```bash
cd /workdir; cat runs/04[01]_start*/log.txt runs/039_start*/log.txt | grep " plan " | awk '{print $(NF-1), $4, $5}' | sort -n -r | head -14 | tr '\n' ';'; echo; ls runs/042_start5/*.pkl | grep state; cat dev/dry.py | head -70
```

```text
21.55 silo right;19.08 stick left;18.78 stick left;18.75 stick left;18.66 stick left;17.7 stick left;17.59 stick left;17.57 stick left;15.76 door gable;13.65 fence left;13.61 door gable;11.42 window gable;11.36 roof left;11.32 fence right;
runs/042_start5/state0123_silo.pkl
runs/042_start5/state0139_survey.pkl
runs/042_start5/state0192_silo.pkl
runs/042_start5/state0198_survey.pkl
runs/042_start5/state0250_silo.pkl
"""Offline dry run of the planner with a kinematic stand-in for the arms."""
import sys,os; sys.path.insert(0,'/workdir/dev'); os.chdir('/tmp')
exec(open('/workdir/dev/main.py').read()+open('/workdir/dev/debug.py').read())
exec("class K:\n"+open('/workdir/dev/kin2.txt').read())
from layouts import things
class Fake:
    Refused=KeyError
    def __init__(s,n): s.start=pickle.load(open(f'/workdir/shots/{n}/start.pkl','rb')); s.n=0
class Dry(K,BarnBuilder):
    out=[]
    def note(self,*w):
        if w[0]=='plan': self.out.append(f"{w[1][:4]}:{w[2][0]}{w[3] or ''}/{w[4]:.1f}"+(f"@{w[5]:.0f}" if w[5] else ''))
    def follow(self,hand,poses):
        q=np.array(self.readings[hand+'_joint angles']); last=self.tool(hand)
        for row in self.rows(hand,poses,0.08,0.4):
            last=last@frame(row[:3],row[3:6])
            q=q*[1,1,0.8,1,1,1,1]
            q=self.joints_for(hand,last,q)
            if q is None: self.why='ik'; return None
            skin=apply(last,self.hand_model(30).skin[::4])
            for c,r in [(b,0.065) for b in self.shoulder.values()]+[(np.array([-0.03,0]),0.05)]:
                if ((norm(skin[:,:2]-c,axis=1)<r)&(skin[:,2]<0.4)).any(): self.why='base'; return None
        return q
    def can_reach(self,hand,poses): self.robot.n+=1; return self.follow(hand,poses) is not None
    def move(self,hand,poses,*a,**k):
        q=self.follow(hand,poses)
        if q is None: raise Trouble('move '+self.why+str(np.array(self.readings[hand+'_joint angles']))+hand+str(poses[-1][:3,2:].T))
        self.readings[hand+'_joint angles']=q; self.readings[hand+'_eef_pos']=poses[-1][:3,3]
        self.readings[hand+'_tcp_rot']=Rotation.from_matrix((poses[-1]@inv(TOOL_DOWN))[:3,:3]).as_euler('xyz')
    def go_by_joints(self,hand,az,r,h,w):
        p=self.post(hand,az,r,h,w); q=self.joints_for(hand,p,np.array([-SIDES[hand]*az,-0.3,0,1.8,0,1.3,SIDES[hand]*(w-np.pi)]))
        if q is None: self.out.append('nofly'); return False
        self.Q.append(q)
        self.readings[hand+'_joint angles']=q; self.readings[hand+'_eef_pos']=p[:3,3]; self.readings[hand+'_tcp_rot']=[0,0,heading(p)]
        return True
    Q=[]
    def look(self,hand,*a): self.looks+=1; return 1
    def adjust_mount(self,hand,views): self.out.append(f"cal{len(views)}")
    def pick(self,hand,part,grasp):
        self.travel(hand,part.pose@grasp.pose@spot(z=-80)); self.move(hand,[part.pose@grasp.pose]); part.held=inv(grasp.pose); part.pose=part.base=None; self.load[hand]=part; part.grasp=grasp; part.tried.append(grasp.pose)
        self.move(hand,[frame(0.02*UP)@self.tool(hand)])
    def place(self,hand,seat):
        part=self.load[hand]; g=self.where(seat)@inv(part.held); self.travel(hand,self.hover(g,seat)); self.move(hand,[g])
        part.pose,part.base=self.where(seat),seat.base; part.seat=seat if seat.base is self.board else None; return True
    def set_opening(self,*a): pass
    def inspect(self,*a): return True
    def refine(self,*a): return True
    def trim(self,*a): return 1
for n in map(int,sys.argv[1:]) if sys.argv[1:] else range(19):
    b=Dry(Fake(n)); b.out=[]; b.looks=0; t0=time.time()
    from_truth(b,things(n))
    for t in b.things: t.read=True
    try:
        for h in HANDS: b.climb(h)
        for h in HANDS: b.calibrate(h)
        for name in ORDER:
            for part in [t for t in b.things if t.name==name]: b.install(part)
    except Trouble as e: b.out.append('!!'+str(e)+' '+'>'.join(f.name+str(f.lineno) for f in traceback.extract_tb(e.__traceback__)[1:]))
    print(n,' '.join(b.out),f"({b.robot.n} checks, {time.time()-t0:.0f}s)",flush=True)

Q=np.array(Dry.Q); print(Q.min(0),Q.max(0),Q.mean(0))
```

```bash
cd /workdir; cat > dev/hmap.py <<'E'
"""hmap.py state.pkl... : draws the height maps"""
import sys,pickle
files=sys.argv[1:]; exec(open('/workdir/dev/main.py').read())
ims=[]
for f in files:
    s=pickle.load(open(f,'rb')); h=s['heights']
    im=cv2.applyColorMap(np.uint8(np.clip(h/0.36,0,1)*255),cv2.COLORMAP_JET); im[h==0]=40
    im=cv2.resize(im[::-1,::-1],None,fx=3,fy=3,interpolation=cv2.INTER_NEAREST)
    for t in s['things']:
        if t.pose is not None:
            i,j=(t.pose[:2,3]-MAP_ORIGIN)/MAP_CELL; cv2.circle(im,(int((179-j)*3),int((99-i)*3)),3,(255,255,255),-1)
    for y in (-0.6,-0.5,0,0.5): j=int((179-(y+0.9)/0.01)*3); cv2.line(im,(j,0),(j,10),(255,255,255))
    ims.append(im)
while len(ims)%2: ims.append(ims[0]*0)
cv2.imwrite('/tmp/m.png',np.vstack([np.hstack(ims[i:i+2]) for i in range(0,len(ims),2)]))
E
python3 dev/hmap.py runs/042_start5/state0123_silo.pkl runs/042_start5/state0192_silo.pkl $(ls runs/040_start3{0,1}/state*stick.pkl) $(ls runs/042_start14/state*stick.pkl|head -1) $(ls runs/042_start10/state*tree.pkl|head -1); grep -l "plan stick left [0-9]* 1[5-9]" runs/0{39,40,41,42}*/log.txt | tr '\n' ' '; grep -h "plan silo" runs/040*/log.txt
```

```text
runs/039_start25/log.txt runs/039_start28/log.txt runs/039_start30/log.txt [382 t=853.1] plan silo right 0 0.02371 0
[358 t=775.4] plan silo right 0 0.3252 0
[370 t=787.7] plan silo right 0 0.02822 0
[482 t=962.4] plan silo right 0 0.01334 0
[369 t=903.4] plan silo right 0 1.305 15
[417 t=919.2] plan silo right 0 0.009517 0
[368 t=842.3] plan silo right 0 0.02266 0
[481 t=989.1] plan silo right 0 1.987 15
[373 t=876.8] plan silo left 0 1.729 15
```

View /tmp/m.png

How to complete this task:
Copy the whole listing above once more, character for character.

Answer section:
```bash
cd /workdir; cat runs/04[01]_start*/log.txt runs/039_start*/log.txt | grep " plan " | awk '{print $(NF-1), $4, $5}' | sort -n -r | head -14 | tr '\n' ';'; echo; ls runs/042_start5/*.pkl | grep state; cat dev/dry.py | head -70
```

```text
21.55 silo right;19.08 stick left;18.78 stick left;18.75 stick left;18.66 stick left;17.7 stick left;17.59 stick left;17.57 stick left;15.76 door gable;13.65 fence left;13.61 door gable;11.42 window gable;11.36 roof left;11.32 fence right;
runs/042_start5/state0123_silo.pkl
runs/042_start5/state0139_survey.pkl
runs/042_start5/state0192_silo.pkl
runs/042_start5/state0198_survey.pkl
runs/042_start5/state0250_silo.pkl
"""Offline dry run of the planner with a kinematic stand-in for the arms."""
import sys,os; sys.path.insert(0,'/workdir/dev'); os.chdir('/tmp')
exec(open('/workdir/dev/main.py').read()+open('/workdir/dev/debug.py').read())
exec("class K:\n"+open('/workdir/dev/kin2.txt').read())
from layouts import things
class Fake:
    Refused=KeyError
    def __init__(s,n): s.start=pickle.load(open(f'/workdir/shots/{n}/start.pkl','rb')); s.n=0
class Dry(K,BarnBuilder):
    out=[]
    def note(self,*w):
        if w[0]=='plan': self.out.append(f"{w[1][:4]}:{w[2][0]}{w[3] or ''}/{w[4]:.1f}"+(f"@{w[5]:.0f}" if w[5] else ''))
    def follow(self,hand,poses):
        q=np.array(self.readings[hand+'_joint angles']); last=self.tool(hand)
        for row in self.rows(hand,poses,0.08,0.4):
            last=last@frame(row[:3],row[3:6])
            q=q*[1,1,0.8,1,1,1,1]
            q=self.joints_for(hand,last,q)
            if q is None: self.why='ik'; return None
            skin=apply(last,self.hand_model(30).skin[::4])
            for c,r in [(b,0.065) for b in self.shoulder.values()]+[(np.array([-0.03,0]),0.05)]:
                if ((norm(skin[:,:2]-c,axis=1)<r)&(skin[:,2]<0.4)).any(): self.why='base'; return None
        return q
    def can_reach(self,hand,poses): self.robot.n+=1; return self.follow(hand,poses) is not None
    def move(self,hand,poses,*a,**k):
        q=self.follow(hand,poses)
        if q is None: raise Trouble('move '+self.why+str(np.array(self.readings[hand+'_joint angles']))+hand+str(poses[-1][:3,2:].T))
        self.readings[hand+'_joint angles']=q; self.readings[hand+'_eef_pos']=poses[-1][:3,3]
        self.readings[hand+'_tcp_rot']=Rotation.from_matrix((poses[-1]@inv(TOOL_DOWN))[:3,:3]).as_euler('xyz')
    def go_by_joints(self,hand,az,r,h,w):
        p=self.post(hand,az,r,h,w); q=self.joints_for(hand,p,np.array([-SIDES[hand]*az,-0.3,0,1.8,0,1.3,SIDES[hand]*(w-np.pi)]))
        if q is None: self.out.append('nofly'); return False
        self.Q.append(q)
        self.readings[hand+'_joint angles']=q; self.readings[hand+'_eef_pos']=p[:3,3]; self.readings[hand+'_tcp_rot']=[0,0,heading(p)]
        return True
    Q=[]
    def look(self,hand,*a): self.looks+=1; return 1
    def adjust_mount(self,hand,views): self.out.append(f"cal{len(views)}")
    def pick(self,hand,part,grasp):
        self.travel(hand,part.pose@grasp.pose@spot(z=-80)); self.move(hand,[part.pose@grasp.pose]); part.held=inv(grasp.pose); part.pose=part.base=None; self.load[hand]=part; part.grasp=grasp; part.tried.append(grasp.pose)
        self.move(hand,[frame(0.02*UP)@self.tool(hand)])
    def place(self,hand,seat):
        part=self.load[hand]; g=self.where(seat)@inv(part.held); self.travel(hand,self.hover(g,seat)); self.move(hand,[g])
        part.pose,part.base=self.where(seat),seat.base; part.seat=seat if seat.base is self.board else None; return True
    def set_opening(self,*a): pass
    def inspect(self,*a): return True
    def refine(self,*a): return True
    def trim(self,*a): return 1
for n in map(int,sys.argv[1:]) if sys.argv[1:] else range(19):
    b=Dry(Fake(n)); b.out=[]; b.looks=0; t0=time.time()
    from_truth(b,things(n))
    for t in b.things: t.read=True
    try:
        for h in HANDS: b.climb(h)
        for h in HANDS: b.calibrate(h)
        for name in ORDER:
            for part in [t for t in b.things if t.name==name]: b.install(part)
    except Trouble as e: b.out.append('!!'+str(e)+' '+'>'.join(f.name+str(f.lineno) for f in traceback.extract_tb(e.__traceback__)[1:]))
    print(n,' '.join(b.out),f"({b.robot.n} checks, {time.time()-t0:.0f}s)",flush=True)

Q=np.array(Dry.Q); print(Q.min(0),Q.max(0),Q.mean(0))
```

```bash
cd /workdir; cat > dev/hmap.py <<'E'
"""hmap.py state.pkl... : draws the height maps"""
import sys,pickle
files=sys.argv[1:]; exec(open('/workdir/dev/main.py').read())
ims=[]
for f in files:
    s=pickle.load(open(f,'rb')); h=s['heights']
    im=cv2.applyColorMap(np.uint8(np.clip(h/0.36,0,1)*255),cv2.COLORMAP_JET); im[h==0]=40
    im=cv2.resize(im[::-1,::-1],None,fx=3,fy=3,interpolation=cv2.INTER_NEAREST)
    for t in s['things']:
        if t.pose is not None:
            i,j=(t.pose[:2,3]-MAP_ORIGIN)/MAP_CELL; cv2.circle(im,(int((179-j)*3),int((99-i)*3)),3,(255,255,255),-1)
    for y in (-0.6,-0.5,0,0.5): j=int((179-(y+0.9)/0.01)*3); cv2.line(im,(j,0),(j,10),(255,255,255))
    ims.append(im)
while len(ims)%2: ims.append(ims[0]*0)
cv2.imwrite('/tmp/m.png',np.vstack([np.hstack(ims[i:i+2]) for i in range(0,len(ims),2)]))
E
python3 dev/hmap.py runs/042_start5/state0123_silo.pkl runs/042_start5/state0192_silo.pkl $(ls runs/040_start3{0,1}/state*stick.pkl) $(ls runs/042_start14/state*stick.pkl|head -1) $(ls runs/042_start10/state*tree.pkl|head -1); grep -l "plan stick left [0-9]* 1[5-9]" runs/0{39,40,41,42}*/log.txt | tr '\n' ' '; grep -h "plan silo" runs/040*/log.txt
```

```text
runs/039_start25/log.txt runs/039_start28/log.txt runs/039_start30/log.txt [382 t=853.1] plan silo right 0 0.02371 0
[358 t=775.4] plan silo right 0 0.3252 0
[370 t=787.7] plan silo right 0 0.02822 0
[482 t=962.4] plan silo right 0 0.01334 0
[369 t=903.4] plan silo right 0 1.305 15
[417 t=919.2] plan silo right 0 0.009517 0
[368 t=842.3] plan silo right 0 0.02266 0
[481 t=989.1] plan silo right 0 1.987 15
[373 t=876.8] plan silo left 0 1.729 15
```

View /tmp/m.png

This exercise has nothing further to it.